Saturday, May 5, 2012

Two Hundred Years of Surgery

    Saturday, May 05, 2012   No comments



by Atul Gawande, M.D., M.P.H.

Surgery is a profession defined by its authority to cure by means of bodily invasion. The brutality and risks of opening a living person's body have long been apparent, the benefits only slowly and haltingly worked out. Nonetheless, over the past two centuries, surgery has become radically more effective, and its violence substantially reduced — changes that have proved central to the development of mankind's abilities to heal the sick.
SURGERY BEFORE THE ADVENT OF ANESTHESIA
The first volume of the New England Journal of Medicine and Surgery, and the Collateral Branches of Science, published in 1812, gives a sense of the constraints faced by surgeons, and the mettle required of patients, in the era before anesthesia and antisepsis.
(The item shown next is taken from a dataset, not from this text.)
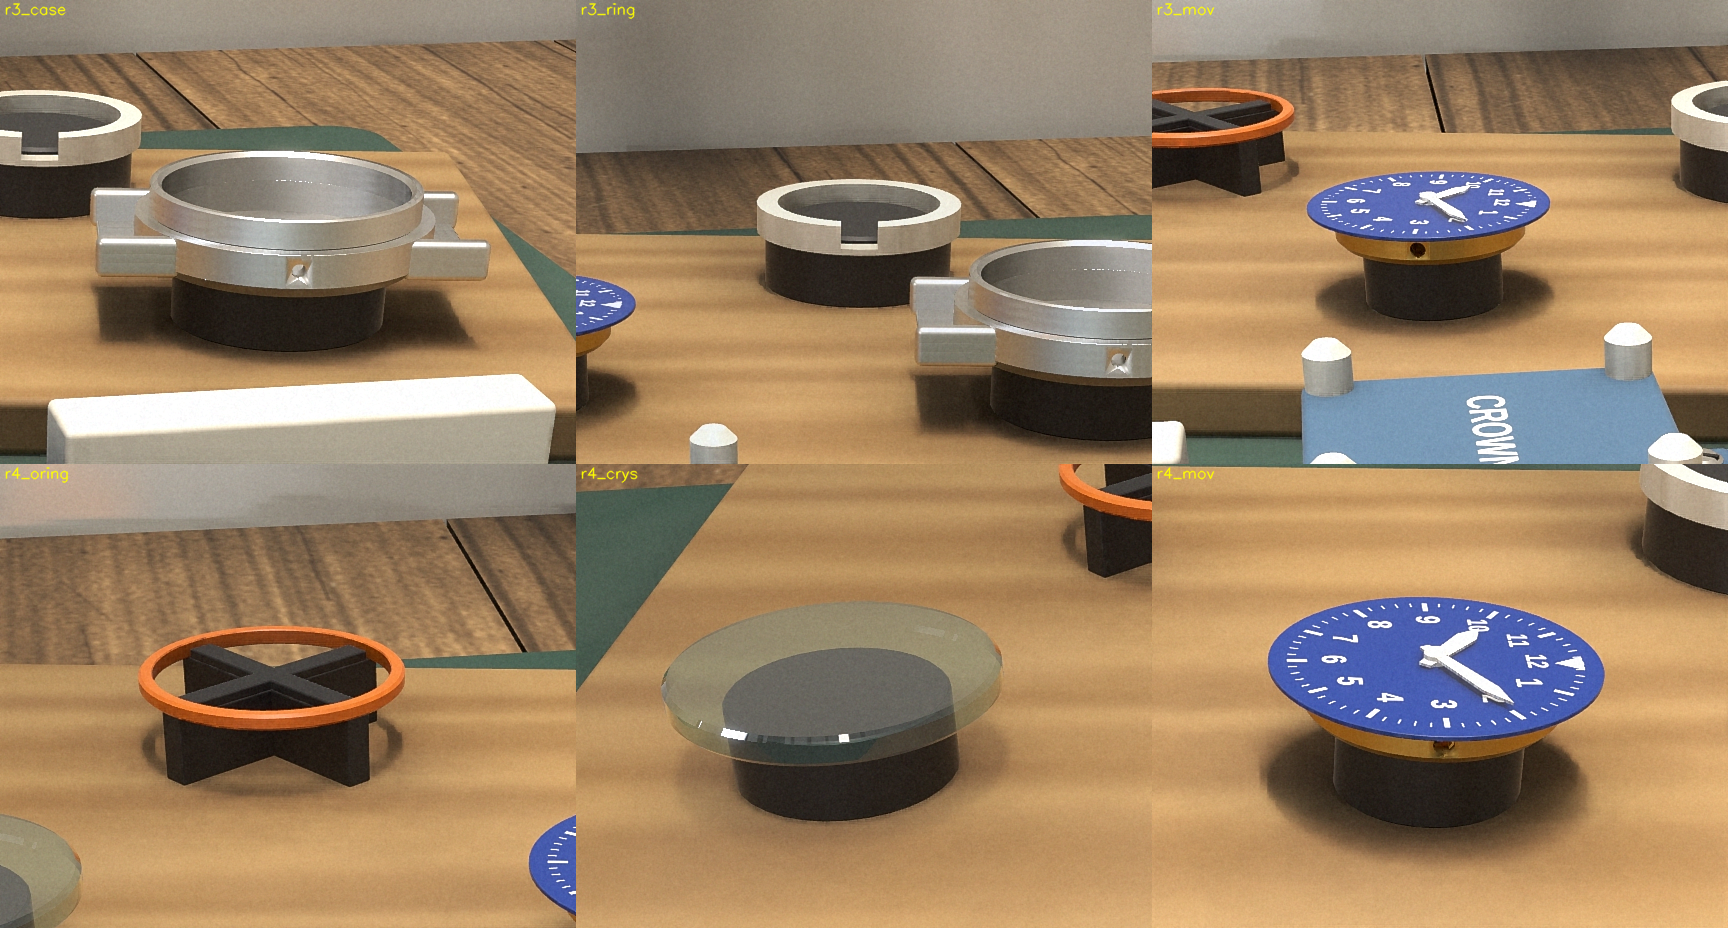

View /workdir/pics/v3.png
In the April issue for that year, John Collins Warren, surgeon at the Massachusetts General Hospital and son of one of the founders of Harvard Medical School, published a case report describing a new approach to the treatment of cataracts.1 Until that time, the prevalent method of cataract treatment was “couching,” a procedure that involved inserting a curved needle into the orbit and using it to push the clouded lens back and out of the line of sight.2 Warren's patient had undergone six such attempts without lasting success and was now blind. Warren undertook a more radical and invasive procedure — actual removal of the left cataract. He described the operation, performed before the students of Harvard Medical School, as follows:
The eye-lids were separated by the thumb and finger of the left hand, and then, a broad cornea knife was pushed through the cornea at the outer angle of the eye, till its point approached the opposite side of the cornea. The knife was then withdrawn, and the aqueous humour being discharged, was immediately followed by a protrusion of the iris.
Into the collapsed orbit of this unanesthetized man, Warren inserted forceps he had made especially for the event. However, he encountered difficulties that necessitated improvisation:
The opaque body eluding the grasp of the forceps, a fine hook was passed through the pupil, and fixed in the thickened capsule, which was immediately drawn out entire. This substance was quite firm, about half a line in thickness, a line in diameter, and had a pearly whiteness.
A bandage was applied, instructions on cleansing the eye were given, and the gentleman was sent home. Two months later, Warren noted, inflammation required “two or three bleedings,” but “the patient is now well, and sees to distinguish every object with the left eye.”